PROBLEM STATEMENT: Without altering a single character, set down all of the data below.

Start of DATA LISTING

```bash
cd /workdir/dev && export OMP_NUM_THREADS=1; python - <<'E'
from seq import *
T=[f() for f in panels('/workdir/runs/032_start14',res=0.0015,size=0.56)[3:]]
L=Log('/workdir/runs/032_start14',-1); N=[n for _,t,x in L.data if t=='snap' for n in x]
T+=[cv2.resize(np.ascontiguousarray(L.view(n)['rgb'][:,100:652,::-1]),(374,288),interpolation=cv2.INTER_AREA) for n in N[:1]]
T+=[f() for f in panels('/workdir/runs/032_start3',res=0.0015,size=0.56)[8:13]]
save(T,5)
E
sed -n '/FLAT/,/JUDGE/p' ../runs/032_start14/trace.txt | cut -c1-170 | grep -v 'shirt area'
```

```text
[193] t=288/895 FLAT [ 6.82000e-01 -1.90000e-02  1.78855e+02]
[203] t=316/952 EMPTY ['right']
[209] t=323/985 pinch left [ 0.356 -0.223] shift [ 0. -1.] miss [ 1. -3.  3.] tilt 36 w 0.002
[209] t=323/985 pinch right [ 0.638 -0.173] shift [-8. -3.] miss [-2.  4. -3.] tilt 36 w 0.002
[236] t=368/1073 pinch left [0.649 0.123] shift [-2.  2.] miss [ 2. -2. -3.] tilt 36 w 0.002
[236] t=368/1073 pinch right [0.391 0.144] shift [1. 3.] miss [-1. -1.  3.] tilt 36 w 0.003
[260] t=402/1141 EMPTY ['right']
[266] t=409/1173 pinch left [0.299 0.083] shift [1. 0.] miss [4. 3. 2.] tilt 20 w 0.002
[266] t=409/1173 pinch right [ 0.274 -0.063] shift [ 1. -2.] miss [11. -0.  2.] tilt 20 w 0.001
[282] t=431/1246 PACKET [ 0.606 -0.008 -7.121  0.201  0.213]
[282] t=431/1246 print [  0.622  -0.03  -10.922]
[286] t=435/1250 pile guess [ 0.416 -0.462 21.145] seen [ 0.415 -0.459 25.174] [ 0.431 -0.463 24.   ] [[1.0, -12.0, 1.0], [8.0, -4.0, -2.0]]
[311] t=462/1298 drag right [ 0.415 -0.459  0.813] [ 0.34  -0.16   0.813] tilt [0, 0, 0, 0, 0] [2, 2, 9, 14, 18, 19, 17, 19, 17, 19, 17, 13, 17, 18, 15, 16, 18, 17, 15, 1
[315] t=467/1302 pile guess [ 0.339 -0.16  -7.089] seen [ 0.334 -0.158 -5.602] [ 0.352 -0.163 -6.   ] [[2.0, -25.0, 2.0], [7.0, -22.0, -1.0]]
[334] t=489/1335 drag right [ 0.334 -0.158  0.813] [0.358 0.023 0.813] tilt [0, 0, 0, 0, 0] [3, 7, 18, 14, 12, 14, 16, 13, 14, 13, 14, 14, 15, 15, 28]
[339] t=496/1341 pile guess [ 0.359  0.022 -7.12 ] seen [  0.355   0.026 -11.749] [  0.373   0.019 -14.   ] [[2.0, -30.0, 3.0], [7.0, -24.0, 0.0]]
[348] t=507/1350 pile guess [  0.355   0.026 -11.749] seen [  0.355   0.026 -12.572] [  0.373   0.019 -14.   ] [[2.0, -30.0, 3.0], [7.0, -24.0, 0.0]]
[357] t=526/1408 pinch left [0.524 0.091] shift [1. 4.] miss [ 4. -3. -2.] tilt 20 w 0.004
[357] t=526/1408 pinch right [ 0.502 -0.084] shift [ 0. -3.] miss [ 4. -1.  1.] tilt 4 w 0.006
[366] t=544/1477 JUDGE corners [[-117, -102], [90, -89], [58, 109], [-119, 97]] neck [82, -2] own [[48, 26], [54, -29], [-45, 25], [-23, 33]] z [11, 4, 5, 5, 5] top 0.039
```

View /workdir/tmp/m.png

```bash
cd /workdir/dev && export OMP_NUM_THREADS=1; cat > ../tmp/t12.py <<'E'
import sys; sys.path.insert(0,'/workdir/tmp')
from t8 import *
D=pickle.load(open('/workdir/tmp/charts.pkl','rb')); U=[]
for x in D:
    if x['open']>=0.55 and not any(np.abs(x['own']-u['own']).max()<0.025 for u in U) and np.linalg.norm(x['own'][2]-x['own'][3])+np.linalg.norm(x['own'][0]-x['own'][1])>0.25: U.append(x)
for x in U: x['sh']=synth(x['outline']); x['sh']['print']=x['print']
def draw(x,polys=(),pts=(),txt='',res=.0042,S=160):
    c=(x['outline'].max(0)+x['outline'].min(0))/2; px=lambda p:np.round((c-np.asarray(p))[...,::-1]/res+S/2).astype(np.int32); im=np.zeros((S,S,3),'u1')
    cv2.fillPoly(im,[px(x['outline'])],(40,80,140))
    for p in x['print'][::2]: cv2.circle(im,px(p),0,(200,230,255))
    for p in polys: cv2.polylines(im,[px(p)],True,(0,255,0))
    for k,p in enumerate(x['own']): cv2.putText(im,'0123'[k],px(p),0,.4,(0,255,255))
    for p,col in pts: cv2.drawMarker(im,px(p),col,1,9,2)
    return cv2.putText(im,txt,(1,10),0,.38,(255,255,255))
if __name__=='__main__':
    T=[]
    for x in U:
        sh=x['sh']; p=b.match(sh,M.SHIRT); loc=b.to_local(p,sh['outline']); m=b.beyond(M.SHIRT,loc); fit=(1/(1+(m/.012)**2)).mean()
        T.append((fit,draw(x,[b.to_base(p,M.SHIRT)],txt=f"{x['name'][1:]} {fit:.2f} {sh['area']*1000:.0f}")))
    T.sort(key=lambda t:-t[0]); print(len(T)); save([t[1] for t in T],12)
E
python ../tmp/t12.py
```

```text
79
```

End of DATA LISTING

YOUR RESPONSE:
```bash
cd /workdir/dev && export OMP_NUM_THREADS=1; python - <<'E'
from seq import *
T=[f() for f in panels('/workdir/runs/032_start14',res=0.0015,size=0.56)[3:]]
L=Log('/workdir/runs/032_start14',-1); N=[n for _,t,x in L.data if t=='snap' for n in x]
T+=[cv2.resize(np.ascontiguousarray(L.view(n)['rgb'][:,100:652,::-1]),(374,288),interpolation=cv2.INTER_AREA) for n in N[:1]]
T+=[f() for f in panels('/workdir/runs/032_start3',res=0.0015,size=0.56)[8:13]]
save(T,5)
E
sed -n '/FLAT/,/JUDGE/p' ../runs/032_start14/trace.txt | cut -c1-170 | grep -v 'shirt area'
```

```text
[193] t=288/895 FLAT [ 6.82000e-01 -1.90000e-02  1.78855e+02]
[203] t=316/952 EMPTY ['right']
[209] t=323/985 pinch left [ 0.356 -0.223] shift [ 0. -1.] miss [ 1. -3.  3.] tilt 36 w 0.002
[209] t=323/985 pinch right [ 0.638 -0.173] shift [-8. -3.] miss [-2.  4. -3.] tilt 36 w 0.002
[236] t=368/1073 pinch left [0.649 0.123] shift [-2.  2.] miss [ 2. -2. -3.] tilt 36 w 0.002
[236] t=368/1073 pinch right [0.391 0.144] shift [1. 3.] miss [-1. -1.  3.] tilt 36 w 0.003
[260] t=402/1141 EMPTY ['right']
[266] t=409/1173 pinch left [0.299 0.083] shift [1. 0.] miss [4. 3. 2.] tilt 20 w 0.002
[266] t=409/1173 pinch right [ 0.274 -0.063] shift [ 1. -2.] miss [11. -0.  2.] tilt 20 w 0.001
[282] t=431/1246 PACKET [ 0.606 -0.008 -7.121  0.201  0.213]
[282] t=431/1246 print [  0.622  -0.03  -10.922]
[286] t=435/1250 pile guess [ 0.416 -0.462 21.145] seen [ 0.415 -0.459 25.174] [ 0.431 -0.463 24.   ] [[1.0, -12.0, 1.0], [8.0, -4.0, -2.0]]
[311] t=462/1298 drag right [ 0.415 -0.459  0.813] [ 0.34  -0.16   0.813] tilt [0, 0, 0, 0, 0] [2, 2, 9, 14, 18, 19, 17, 19, 17, 19, 17, 13, 17, 18, 15, 16, 18, 17, 15, 1
[315] t=467/1302 pile guess [ 0.339 -0.16  -7.089] seen [ 0.334 -0.158 -5.602] [ 0.352 -0.163 -6.   ] [[2.0, -25.0, 2.0], [7.0, -22.0, -1.0]]
[334] t=489/1335 drag right [ 0.334 -0.158  0.813] [0.358 0.023 0.813] tilt [0, 0, 0, 0, 0] [3, 7, 18, 14, 12, 14, 16, 13, 14, 13, 14, 14, 15, 15, 28]
[339] t=496/1341 pile guess [ 0.359  0.022 -7.12 ] seen [  0.355   0.026 -11.749] [  0.373   0.019 -14.   ] [[2.0, -30.0, 3.0], [7.0, -24.0, 0.0]]
[348] t=507/1350 pile guess [  0.355   0.026 -11.749] seen [  0.355   0.026 -12.572] [  0.373   0.019 -14.   ] [[2.0, -30.0, 3.0], [7.0, -24.0, 0.0]]
[357] t=526/1408 pinch left [0.524 0.091] shift [1. 4.] miss [ 4. -3. -2.] tilt 20 w 0.004
[357] t=526/1408 pinch right [ 0.502 -0.084] shift [ 0. -3.] miss [ 4. -1.  1.] tilt 4 w 0.006
[366] t=544/1477 JUDGE corners [[-117, -102], [90, -89], [58, 109], [-119, 97]] neck [82, -2] own [[48, 26], [54, -29], [-45, 25], [-23, 33]] z [11, 4, 5, 5, 5] top 0.039
```

View /workdir/tmp/m.png

```bash
cd /workdir/dev && export OMP_NUM_THREADS=1; cat > ../tmp/t12.py <<'E'
import sys; sys.path.insert(0,'/workdir/tmp')
from t8 import *
D=pickle.load(open('/workdir/tmp/charts.pkl','rb')); U=[]
for x in D:
    if x['open']>=0.55 and not any(np.abs(x['own']-u['own']).max()<0.025 for u in U) and np.linalg.norm(x['own'][2]-x['own'][3])+np.linalg.norm(x['own'][0]-x['own'][1])>0.25: U.append(x)
for x in U: x['sh']=synth(x['outline']); x['sh']['print']=x['print']
def draw(x,polys=(),pts=(),txt='',res=.0042,S=160):
    c=(x['outline'].max(0)+x['outline'].min(0))/2; px=lambda p:np.round((c-np.asarray(p))[...,::-1]/res+S/2).astype(np.int32); im=np.zeros((S,S,3),'u1')
    cv2.fillPoly(im,[px(x['outline'])],(40,80,140))
    for p in x['print'][::2]: cv2.circle(im,px(p),0,(200,230,255))
    for p in polys: cv2.polylines(im,[px(p)],True,(0,255,0))
    for k,p in enumerate(x['own']): cv2.putText(im,'0123'[k],px(p),0,.4,(0,255,255))
    for p,col in pts: cv2.drawMarker(im,px(p),col,1,9,2)
    return cv2.putText(im,txt,(1,10),0,.38,(255,255,255))
if __name__=='__main__':
    T=[]
    for x in U:
        sh=x['sh']; p=b.match(sh,M.SHIRT); loc=b.to_local(p,sh['outline']); m=b.beyond(M.SHIRT,loc); fit=(1/(1+(m/.012)**2)).mean()
        T.append((fit,draw(x,[b.to_base(p,M.SHIRT)],txt=f"{x['name'][1:]} {fit:.2f} {sh['area']*1000:.0f}")))
    T.sort(key=lambda t:-t[0]); print(len(T)); save([t[1] for t in T],12)
E
python ../tmp/t12.py
```

```text
79
```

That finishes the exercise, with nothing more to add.